Homozygosity for CREB3L1 premature stop codon in first case of recessive osteogenesis imperfecta associated with OASIS-deficiency to survive infancy
- PMID: 29936144
- DOI: 10.1016/j.bone.2018.06.019
Homozygosity for CREB3L1 premature stop codon in first case of recessive osteogenesis imperfecta associated with OASIS-deficiency to survive infancy
Abstract
Background: Mutations of the endoplasmic reticulum (ER)-stress transducer OASIS (encoded by CREB3L1), cause severe recessive osteogenesis imperfecta (OI) not compatible with surviving the neonatal period, as has been shown in two unrelated families through a whole gene deletion vs. a qualitative alteration of OASIS. Heterozygous carriers in the described families have exhibited a mild phenotype. OASIS is a transcription factor highly expressed in osteoblasts, and OASIS-/- mice exhibit severe osteopenia and spontaneous fractures. Here, we expand the clinical spectrum by a detailed phenotypic characterization of the first case of OASIS-associated OI surviving the neonatal period, with heterozygous family members being unaffected.

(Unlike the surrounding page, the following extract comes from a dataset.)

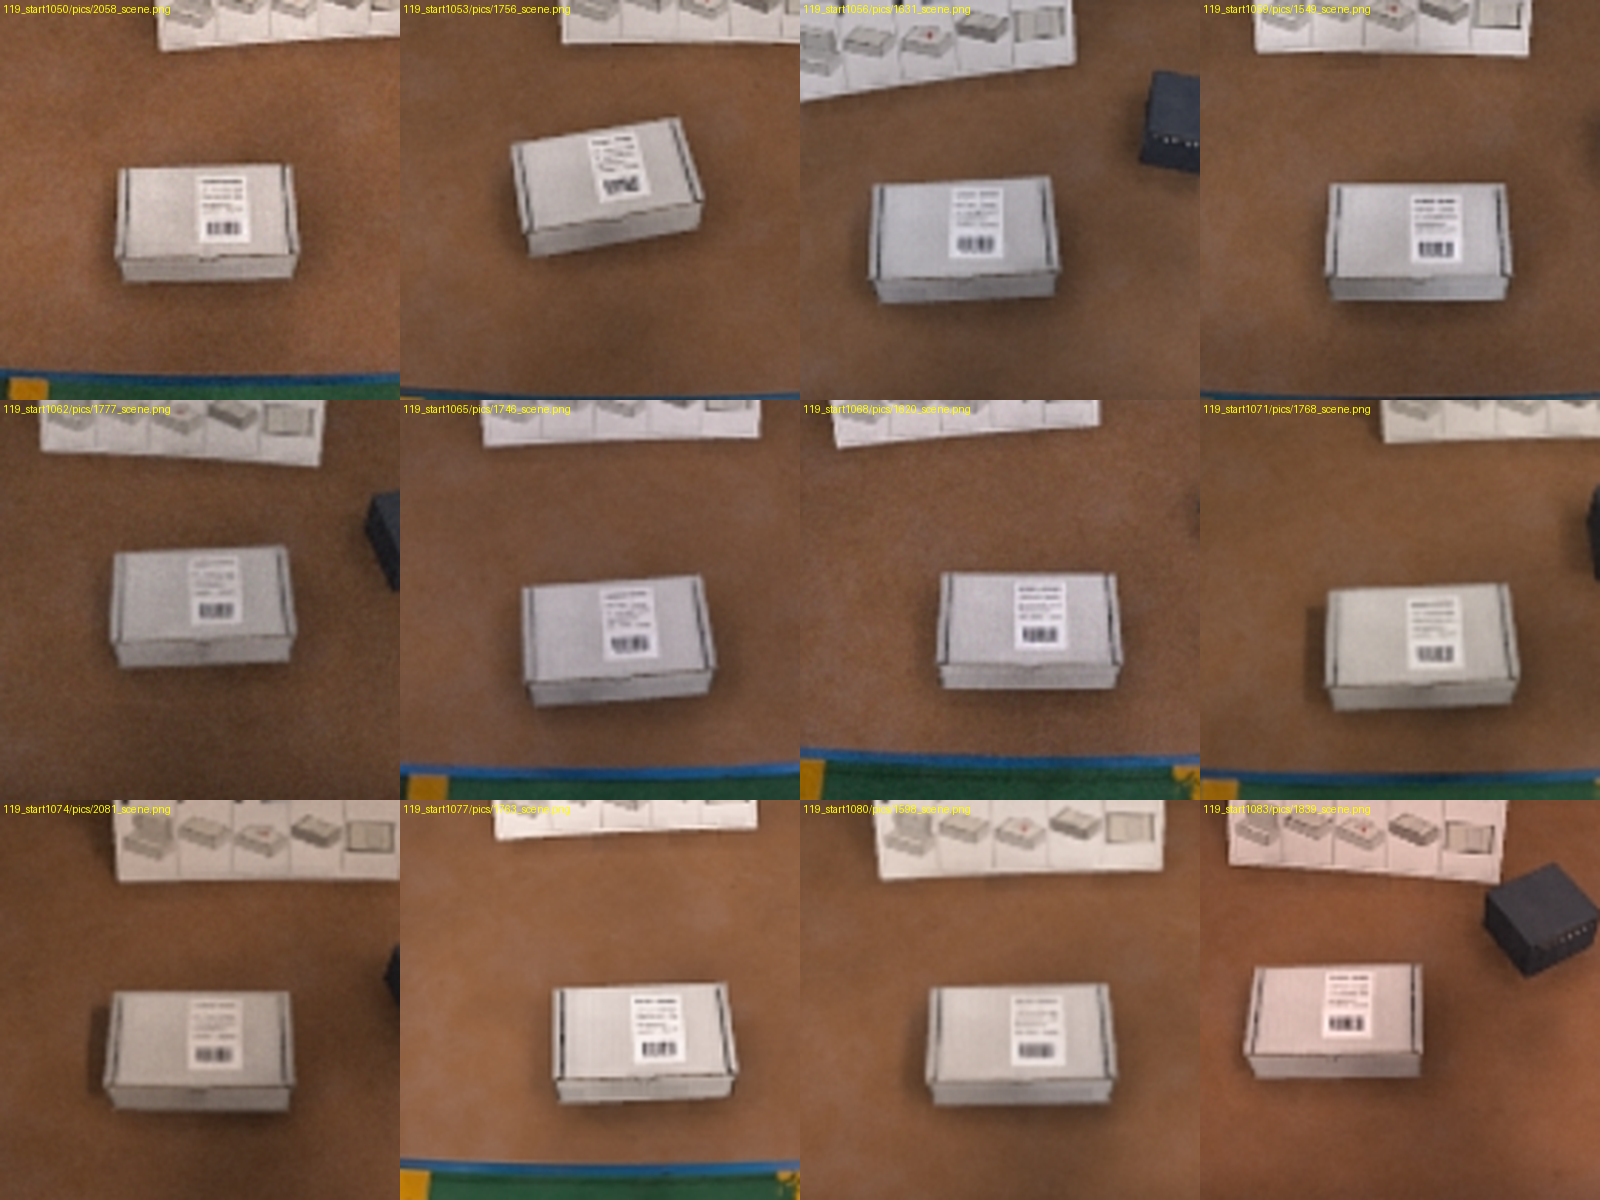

Methods: All OI-associated genes were sequenced. Primary human osteoblast-like cell (hOB) and fibroblast (FB) cultures were obtained for qPCR, and steady-state collagen biochemistry. FB, hOB and skin biopsies were ultrastructurally analyzed. Bone was analyzed by μCT, histomorphometry, quantitative backscattered electron imaging (qBEI), and Raman microspectroscopy.
Results: The proband, a boy with severe OI, had blue sclera and tooth agenesis. A homozygous CREB3L1 stop codon mutation was detected by sequencing, while several family members were heterozygotes. Markedly low levels of CREB3L1 mRNA were confirmed by qPCR in hOBs (16%) and FB (21%); however, collagen I levels were only reduced in hOBs (5-10%). Electron microscopy of hOBs showed pronounced alterations, with numerous myelin figures and diminished RER vs. normal ultrastructure of FB. Bone histomorphometry and qBEI were similar to collagen I OI, with low trabecular thickness and mineral apposition rate, and increased bone matrix mineralization. Raman microspectroscopy revealed low level of glycosaminoglycans. Clinical response to life-long bisphosphonate treatment was as expected in severe OI with steadily increasing bone mineral density, but despite this the boy suffered repeated childhood fractures.
Conclusions: Deficiency of OASIS can cause severe OI compatible with surviving the neonatal period. A marked decrease of collagen type I transcription was noted in bone tissue, but not in skin, and ultrastructure of hOBs was pathological. Results also suggested OASIS involvement in glycosaminoglycan secretion in bone.
Keywords: CREB3L1; Collagen type I; Glycosaminoglycan; OASIS; Osteogenesis imperfecta; Recessive.